Beberapa hari yang lalu saya terlibat diskusi panjang dengan seorang teman mengenai hakikat diri manusia. Diskusi semacam ini sebenarnya tidak akan selesai kalau hanya dilewati satu atau dua malam. Sebab keterbatasan ruang dan waktu tentu tidak akan kuasa menjawab segala pertanyaan tentang apa itu hakikat manusia,bagaimana posisinya, secara keseluruhan. 

Walhasil, sehabis bangun tidur, mandi, dan makan pun masih saja teringat. Tak berapa lama kemudian secara sengaja saya membuka-buka buku Filsafat Manusia karyanya pak Zainal Abidin. Nah sampai pada pembahasan seorang filosof bernama Arthur Schopenhauer dengan ide yang kalau boleh, saya menyebutnya “kehendak buta sebagai hakikat yang paling mendasar dalam diri manusia”.Kehendak buta ini nampaknya terletak pada sisi paling gelap manusia. Ia merupakan penentu dari tindakan-tindakan si pemiliknya. 
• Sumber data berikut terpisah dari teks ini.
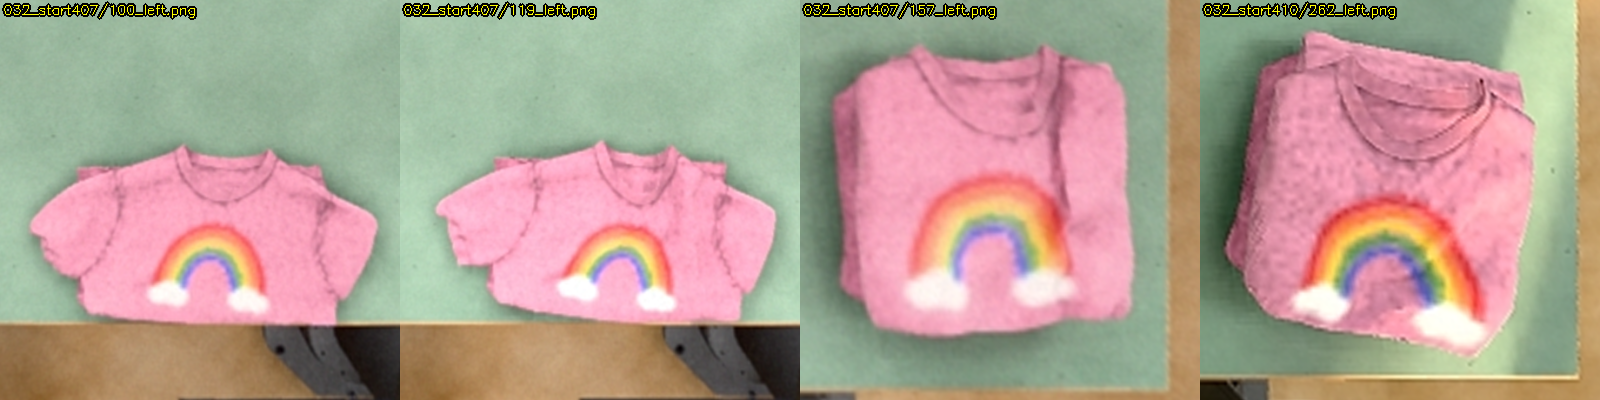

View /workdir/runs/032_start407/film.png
Perlu digarisbawahi, sisi gelap di sini lebih terarah pada dimensi alam bawah sadar manusia yang irasional bukan dalam pengertian sisi jahatnya. Meskipun terkadang bisa jadi bermakna demikian jika kehendak butanya itu terus menerus dituruti.Siapa sangka ternyata dalam pembahasan tersebut ada sedikit jawaban atas pertanyaandi atas. Saya coba kaitkan ide ini dengan dialog yang terjadi kemarin hari. Meskipun dengan perspektif yang berbeda. Toh pemahaman saya yang tebatas ini cuma sekedar pelengkap untuk memahami kompleksitas manusia yang gak bakalan ketemu titik finalnya. Bahkan cuma sekedar refleksi sederhana terhadap sebuah bacaan. 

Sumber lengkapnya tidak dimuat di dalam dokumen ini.